PROPOSALS:      These are our three proposals:

1.       To the ECB: Write off the €28.1bn in sovereign bonds currently held by our Central Bank in lieu of the Promissory Notes (€25bn + €3.1bn for the 2012 note), Notes that were issued in 2010 to cover a flagrant abuse of the Emergency Liquidity Assistance fund when €31bn was pumped in to two already insolvent institutions, Anglo Irish Bank and Irish Nationwide Building Society, abuse the ECB itself approved;

2.       To the EU: Through the ESM, restore to the Irish Exchequer a) the €3.1bn already destroyed on the basis of those Promissory Notes, b) the €20.7bn taken from our National Pension Reserve Fund to bail out those banks and c) the remaining €12.2bn or so borrowed from the various emergency funds to bail out the Irish banks.


3.       To the EC: Propose a measure to impose a levy on the finance industry that will see the billions their recklessness has cost the peoples of Europe restored to those balance sheets, perhaps that levy going directly to the ESM for redistribution to those countries affected.

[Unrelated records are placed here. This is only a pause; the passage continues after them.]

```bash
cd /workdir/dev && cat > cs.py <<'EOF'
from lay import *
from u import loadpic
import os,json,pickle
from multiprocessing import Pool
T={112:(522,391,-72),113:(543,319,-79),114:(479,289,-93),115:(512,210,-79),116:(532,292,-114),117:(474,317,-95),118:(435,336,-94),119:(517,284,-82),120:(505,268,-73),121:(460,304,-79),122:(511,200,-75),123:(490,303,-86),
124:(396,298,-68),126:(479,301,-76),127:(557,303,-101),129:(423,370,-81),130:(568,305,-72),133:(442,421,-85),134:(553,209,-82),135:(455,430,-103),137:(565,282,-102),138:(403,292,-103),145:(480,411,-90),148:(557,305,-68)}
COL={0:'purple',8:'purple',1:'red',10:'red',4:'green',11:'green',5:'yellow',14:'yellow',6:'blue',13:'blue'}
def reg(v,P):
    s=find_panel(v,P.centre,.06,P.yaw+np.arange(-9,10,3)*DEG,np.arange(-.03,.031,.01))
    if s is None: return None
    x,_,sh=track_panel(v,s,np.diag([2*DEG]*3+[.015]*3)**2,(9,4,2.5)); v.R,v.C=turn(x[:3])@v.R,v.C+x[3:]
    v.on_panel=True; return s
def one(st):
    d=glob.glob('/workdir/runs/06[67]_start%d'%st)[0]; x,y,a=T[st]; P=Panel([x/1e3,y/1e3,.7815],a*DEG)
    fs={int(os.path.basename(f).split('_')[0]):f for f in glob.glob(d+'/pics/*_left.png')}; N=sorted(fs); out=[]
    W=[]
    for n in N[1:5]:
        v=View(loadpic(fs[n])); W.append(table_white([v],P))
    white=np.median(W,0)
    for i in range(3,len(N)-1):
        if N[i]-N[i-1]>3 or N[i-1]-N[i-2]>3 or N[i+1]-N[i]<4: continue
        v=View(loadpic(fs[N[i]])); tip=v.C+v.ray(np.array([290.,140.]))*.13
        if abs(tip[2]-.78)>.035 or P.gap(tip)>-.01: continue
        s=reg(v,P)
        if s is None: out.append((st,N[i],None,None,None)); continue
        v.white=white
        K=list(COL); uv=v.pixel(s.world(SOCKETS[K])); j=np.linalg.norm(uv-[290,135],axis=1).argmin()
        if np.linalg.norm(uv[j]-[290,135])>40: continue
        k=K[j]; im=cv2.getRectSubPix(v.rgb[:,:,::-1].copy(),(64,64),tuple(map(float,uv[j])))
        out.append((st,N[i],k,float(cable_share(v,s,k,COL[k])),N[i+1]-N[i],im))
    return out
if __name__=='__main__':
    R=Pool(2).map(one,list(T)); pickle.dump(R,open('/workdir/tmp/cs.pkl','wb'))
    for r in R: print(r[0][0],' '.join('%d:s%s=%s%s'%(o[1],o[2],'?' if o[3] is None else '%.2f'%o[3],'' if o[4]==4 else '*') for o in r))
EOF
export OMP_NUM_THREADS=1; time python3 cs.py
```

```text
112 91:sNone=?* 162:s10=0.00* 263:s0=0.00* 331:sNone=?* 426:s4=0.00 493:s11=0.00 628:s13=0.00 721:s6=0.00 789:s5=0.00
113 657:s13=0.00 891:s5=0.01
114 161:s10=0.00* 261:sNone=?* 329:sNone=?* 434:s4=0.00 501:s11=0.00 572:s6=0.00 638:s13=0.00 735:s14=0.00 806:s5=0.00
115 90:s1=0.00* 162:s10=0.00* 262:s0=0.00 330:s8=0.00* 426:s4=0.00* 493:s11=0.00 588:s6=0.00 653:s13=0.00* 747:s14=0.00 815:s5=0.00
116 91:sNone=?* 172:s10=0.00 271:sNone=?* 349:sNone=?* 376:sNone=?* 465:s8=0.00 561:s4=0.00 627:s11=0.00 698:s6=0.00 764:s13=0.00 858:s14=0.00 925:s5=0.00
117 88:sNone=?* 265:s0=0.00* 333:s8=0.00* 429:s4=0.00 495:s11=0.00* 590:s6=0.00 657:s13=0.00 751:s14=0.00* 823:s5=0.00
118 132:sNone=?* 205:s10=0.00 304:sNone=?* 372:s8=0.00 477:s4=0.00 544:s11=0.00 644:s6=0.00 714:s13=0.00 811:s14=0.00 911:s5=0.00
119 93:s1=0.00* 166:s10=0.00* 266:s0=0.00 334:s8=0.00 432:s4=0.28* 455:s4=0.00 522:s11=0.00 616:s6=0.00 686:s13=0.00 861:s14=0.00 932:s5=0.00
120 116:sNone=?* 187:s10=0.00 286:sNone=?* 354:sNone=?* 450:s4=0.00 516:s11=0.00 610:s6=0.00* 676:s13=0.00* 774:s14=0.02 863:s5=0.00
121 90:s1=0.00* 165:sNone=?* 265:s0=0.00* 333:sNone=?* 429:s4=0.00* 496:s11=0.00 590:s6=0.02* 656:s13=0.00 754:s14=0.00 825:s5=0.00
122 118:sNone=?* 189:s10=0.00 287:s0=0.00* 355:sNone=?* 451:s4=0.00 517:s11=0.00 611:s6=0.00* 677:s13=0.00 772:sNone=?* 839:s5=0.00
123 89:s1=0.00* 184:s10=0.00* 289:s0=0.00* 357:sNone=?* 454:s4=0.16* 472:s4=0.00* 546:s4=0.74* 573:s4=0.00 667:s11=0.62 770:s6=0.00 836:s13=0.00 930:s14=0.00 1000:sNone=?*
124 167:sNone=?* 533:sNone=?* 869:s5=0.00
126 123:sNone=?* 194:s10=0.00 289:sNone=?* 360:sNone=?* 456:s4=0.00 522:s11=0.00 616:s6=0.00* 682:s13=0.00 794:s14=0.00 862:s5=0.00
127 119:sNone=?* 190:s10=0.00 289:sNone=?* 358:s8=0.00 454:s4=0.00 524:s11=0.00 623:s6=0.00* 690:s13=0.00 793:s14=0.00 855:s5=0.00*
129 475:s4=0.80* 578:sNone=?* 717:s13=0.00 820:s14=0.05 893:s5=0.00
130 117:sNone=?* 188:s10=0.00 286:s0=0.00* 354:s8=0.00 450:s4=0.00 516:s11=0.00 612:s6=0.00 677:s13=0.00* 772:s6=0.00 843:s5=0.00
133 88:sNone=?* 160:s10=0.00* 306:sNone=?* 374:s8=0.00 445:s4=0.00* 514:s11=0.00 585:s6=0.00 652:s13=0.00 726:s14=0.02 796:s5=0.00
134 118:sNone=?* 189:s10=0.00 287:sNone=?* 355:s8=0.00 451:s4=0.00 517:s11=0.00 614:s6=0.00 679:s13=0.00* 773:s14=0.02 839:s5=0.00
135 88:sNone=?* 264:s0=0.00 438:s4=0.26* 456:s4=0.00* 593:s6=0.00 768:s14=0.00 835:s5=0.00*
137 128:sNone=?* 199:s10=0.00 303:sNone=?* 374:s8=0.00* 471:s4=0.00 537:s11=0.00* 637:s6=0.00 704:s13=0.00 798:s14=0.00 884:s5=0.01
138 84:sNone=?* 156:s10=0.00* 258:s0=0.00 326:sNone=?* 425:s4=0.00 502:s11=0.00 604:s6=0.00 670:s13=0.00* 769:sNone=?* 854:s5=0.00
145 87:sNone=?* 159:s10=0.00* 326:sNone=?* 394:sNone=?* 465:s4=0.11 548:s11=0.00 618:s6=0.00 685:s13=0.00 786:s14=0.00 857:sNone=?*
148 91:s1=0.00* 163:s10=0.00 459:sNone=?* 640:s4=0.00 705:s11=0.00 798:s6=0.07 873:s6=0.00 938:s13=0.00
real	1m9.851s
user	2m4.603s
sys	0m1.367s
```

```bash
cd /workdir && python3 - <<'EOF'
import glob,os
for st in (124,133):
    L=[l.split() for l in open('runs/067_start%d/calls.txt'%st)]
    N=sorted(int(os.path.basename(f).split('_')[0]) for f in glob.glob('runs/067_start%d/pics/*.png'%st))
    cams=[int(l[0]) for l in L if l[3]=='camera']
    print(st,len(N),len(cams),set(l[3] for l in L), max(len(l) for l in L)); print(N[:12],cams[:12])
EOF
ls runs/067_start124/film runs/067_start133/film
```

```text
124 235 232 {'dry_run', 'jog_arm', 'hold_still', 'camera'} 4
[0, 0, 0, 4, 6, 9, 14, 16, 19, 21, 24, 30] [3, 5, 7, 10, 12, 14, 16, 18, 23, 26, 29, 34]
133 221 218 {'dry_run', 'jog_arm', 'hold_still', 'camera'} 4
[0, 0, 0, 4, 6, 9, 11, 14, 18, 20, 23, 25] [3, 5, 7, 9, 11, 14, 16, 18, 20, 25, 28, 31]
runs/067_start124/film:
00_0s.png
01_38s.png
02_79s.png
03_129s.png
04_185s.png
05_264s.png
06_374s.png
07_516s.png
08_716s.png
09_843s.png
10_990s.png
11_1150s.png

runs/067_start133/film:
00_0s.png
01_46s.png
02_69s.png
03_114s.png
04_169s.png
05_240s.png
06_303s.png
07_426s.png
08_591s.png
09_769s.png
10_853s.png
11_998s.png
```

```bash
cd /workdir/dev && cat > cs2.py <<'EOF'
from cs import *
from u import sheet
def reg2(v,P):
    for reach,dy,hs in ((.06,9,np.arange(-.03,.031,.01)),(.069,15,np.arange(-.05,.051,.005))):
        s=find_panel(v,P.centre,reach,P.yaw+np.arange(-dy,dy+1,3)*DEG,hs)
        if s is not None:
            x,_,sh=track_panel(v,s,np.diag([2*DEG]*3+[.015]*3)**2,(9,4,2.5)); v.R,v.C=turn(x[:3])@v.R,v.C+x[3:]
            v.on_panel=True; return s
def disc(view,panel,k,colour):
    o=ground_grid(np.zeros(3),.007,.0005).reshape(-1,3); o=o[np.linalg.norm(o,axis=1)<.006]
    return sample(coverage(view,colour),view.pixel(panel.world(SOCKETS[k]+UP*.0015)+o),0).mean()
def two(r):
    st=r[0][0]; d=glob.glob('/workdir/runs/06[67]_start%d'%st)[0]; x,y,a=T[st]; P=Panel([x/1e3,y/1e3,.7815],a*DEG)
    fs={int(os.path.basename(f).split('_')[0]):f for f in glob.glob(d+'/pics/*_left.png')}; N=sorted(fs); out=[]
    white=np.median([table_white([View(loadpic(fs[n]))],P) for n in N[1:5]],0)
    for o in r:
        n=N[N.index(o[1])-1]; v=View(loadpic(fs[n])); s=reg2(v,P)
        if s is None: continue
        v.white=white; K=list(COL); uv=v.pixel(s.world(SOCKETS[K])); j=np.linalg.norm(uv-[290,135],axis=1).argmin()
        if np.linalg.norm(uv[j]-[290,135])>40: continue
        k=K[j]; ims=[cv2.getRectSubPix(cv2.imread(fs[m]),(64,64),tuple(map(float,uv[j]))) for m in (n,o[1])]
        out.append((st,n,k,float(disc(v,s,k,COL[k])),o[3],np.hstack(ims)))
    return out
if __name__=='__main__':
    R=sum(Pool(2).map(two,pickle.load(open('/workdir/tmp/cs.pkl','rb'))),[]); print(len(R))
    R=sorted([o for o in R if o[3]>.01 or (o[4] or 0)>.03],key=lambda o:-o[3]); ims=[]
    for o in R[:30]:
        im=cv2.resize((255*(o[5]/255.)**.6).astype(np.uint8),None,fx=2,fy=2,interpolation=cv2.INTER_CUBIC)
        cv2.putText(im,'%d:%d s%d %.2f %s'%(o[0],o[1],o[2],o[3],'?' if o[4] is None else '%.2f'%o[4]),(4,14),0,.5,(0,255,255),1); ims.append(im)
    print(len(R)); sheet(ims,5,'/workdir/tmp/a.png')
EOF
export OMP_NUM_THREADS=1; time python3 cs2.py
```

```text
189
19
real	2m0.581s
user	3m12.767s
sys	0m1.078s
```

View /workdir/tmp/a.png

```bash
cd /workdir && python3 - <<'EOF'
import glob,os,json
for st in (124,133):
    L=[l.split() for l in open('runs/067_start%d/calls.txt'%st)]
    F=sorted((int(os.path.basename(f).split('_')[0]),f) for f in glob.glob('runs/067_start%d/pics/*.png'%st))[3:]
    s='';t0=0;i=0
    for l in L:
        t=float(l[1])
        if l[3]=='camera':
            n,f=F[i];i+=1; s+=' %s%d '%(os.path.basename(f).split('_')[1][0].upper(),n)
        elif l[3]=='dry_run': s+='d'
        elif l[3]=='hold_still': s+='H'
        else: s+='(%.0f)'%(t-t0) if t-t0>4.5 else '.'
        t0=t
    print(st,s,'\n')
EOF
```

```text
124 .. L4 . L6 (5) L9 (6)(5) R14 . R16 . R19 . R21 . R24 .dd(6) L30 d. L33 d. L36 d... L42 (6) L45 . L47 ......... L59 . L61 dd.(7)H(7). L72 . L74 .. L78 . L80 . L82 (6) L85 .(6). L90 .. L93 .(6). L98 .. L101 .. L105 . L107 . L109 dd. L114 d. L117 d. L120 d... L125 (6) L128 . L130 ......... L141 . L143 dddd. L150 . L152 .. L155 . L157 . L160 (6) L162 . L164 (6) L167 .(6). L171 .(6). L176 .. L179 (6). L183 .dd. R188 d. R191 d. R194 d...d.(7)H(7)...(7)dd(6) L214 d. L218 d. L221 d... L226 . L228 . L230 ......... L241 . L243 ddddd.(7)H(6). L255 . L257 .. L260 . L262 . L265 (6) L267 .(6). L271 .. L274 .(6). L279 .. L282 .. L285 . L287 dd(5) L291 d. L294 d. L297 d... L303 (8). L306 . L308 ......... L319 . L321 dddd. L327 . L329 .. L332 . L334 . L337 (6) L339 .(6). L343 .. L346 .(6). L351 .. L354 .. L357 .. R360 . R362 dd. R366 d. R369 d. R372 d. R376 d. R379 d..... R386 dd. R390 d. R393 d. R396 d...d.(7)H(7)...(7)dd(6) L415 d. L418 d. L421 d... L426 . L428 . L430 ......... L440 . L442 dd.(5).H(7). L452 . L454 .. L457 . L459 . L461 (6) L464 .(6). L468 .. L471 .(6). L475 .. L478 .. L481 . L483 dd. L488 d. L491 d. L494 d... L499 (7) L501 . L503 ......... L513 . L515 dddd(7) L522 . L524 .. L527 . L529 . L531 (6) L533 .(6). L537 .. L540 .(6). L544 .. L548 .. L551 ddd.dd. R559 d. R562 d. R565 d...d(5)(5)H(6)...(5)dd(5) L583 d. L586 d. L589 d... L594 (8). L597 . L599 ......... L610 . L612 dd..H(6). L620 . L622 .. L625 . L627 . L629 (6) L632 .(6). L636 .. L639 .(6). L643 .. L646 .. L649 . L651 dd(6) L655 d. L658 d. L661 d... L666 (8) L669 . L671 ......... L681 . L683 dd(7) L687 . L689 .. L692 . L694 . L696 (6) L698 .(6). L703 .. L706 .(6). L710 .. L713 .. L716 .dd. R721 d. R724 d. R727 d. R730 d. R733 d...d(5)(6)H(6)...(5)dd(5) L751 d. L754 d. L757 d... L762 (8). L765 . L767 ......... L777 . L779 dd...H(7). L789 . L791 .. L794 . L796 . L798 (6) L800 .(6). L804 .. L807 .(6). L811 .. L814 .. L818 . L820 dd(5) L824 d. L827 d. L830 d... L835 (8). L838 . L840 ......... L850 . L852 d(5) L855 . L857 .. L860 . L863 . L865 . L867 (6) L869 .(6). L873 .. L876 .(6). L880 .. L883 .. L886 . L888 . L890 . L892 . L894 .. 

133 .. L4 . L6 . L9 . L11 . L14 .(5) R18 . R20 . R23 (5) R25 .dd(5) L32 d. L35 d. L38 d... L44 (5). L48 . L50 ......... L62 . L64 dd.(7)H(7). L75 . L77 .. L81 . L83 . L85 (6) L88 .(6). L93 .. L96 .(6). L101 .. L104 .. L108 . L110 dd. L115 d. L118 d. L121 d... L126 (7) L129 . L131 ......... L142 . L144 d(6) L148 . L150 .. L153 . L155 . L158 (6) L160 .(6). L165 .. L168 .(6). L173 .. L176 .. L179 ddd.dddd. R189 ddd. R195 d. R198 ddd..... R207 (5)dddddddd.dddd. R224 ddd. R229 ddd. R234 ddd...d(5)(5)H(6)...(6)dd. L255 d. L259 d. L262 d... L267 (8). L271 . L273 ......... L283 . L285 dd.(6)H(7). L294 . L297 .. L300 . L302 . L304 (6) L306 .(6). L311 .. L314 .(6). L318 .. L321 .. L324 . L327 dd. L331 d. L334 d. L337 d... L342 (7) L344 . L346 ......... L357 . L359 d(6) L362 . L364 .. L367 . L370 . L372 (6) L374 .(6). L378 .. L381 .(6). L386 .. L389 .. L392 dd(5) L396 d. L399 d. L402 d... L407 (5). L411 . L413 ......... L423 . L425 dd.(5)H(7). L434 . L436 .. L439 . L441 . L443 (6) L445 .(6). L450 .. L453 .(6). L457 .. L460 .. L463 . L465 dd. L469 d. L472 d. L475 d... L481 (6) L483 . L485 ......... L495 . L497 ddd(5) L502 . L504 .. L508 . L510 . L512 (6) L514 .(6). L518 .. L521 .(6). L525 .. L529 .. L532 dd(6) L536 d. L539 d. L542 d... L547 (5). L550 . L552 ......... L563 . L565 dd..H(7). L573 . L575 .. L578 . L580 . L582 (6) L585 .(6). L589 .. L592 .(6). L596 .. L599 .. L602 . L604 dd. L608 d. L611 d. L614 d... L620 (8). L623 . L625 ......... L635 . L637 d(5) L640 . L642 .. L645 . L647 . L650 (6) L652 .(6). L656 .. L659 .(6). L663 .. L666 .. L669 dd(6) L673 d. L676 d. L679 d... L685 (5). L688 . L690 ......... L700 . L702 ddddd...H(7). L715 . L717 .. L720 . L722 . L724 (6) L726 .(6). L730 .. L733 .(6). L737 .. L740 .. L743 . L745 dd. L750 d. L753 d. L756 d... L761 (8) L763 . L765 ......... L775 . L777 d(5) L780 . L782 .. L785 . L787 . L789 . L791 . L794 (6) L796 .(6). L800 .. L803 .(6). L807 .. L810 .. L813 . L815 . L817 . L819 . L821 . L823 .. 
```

The first proposal will ease the long-term bank-debt burden and help end the debt-slavery of future generations to Europe;

 the second will ease the current situation, give us money to invest in job-creation and thus enable us grow our way out of this recession;

the third will force retribution from those whose recklessness caused the crisis.


We thank you in advance for your forbearance, this petition has been prepared without expert advice; we thank you in advance also for considering this petition and trust that it will get due consideration and receive a favourable verdict.

We have attached to this petition a series ofletters from a representative selection of those who march with us, letters that represent more eloquently than any set of statistics the effect the euro-launch and the subsequent consequent series of events has had on the people of this country.